Here’s Ken Beamish, bought in March 1972, posing in PE shorts before the ill-starred 1972/73 season.
The all-action striker was Albion’s top scorer, with ten goals, as the team slid back into the Third Division.
Fast forward eight seasons to 1980/81 and Beamish was back at Tranmere, the club from which Pat Saward had signed him. Rovers were a Fourth Division side by then but they had the matter of a two-legged 2nd Round League Cup tie with Brighton & Hove Albion, now a top flight club.

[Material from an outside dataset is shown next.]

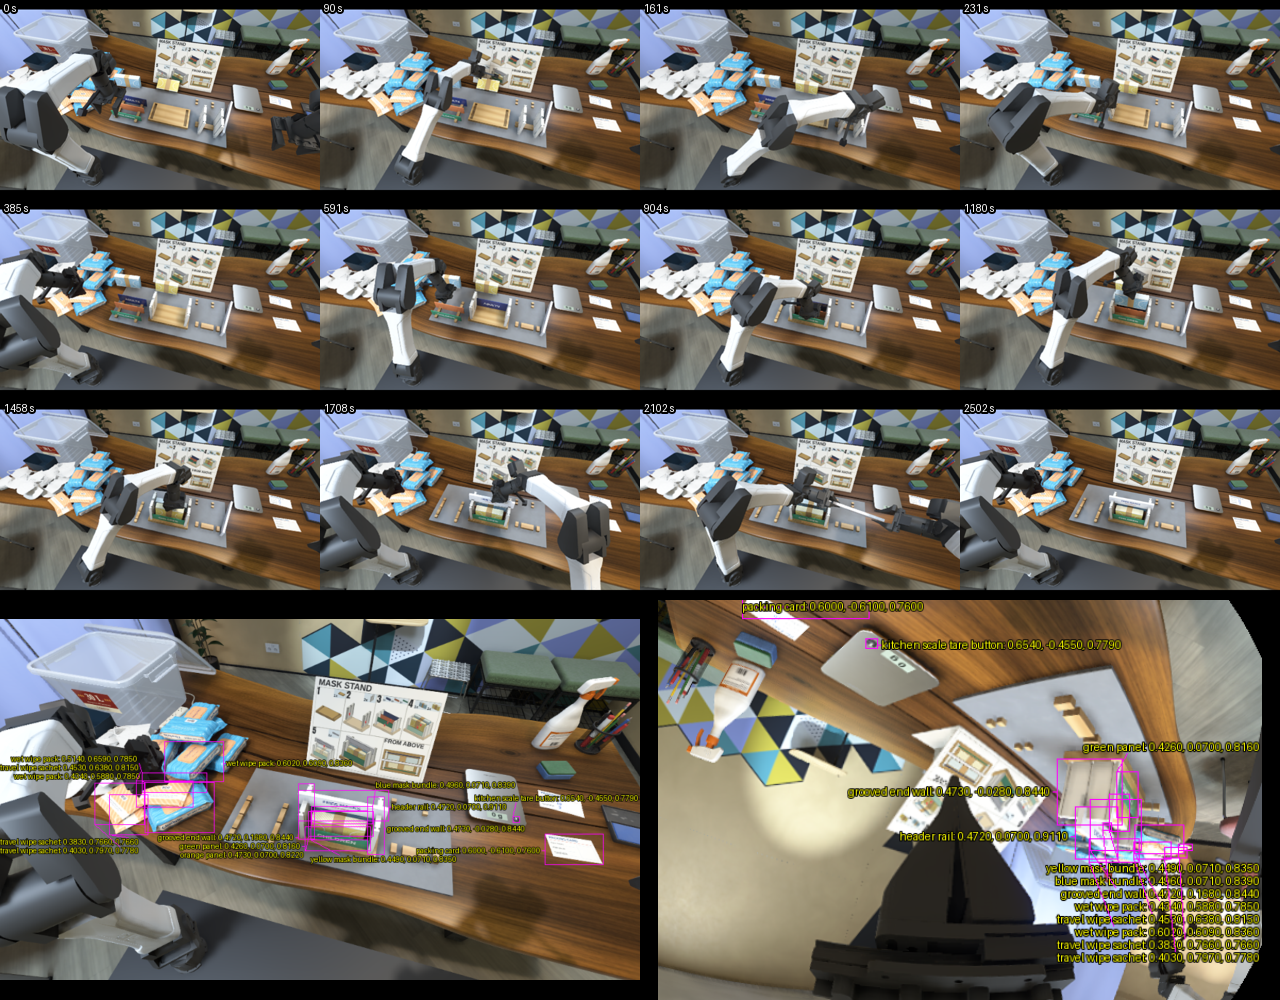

In Mark Lawrenson’s ‘The Autobiography,’ he takes up the story on page 152:
“You learn, sometimes the hard way, the steps you need to take to protect yourself physically and psychologically. Opponents will always be testing you to see if you can be conned into losing your temper and, with it, your self-control. Ken Beamish certainly caught me out playing for Tranmere. We won the first leg comfortably, but I fell for the five card trick in the return. I can honestly say he tried to tackle me just below the hip and for the next five minutes I just went crazy. Ken, an old pro who had played for a lot of clubs including Brighton, obviously set out to try and unsettle me. If that tackle did not do any lasting damage it certainly wrecked my concentration and I was eventually sent off for a remark to a linesman. I was still fuming as I headed for the tunnel and looking across at Beamish who gave me a sly wink. Sure, the laugh was on me, but it was a lesson I have never forgotten.”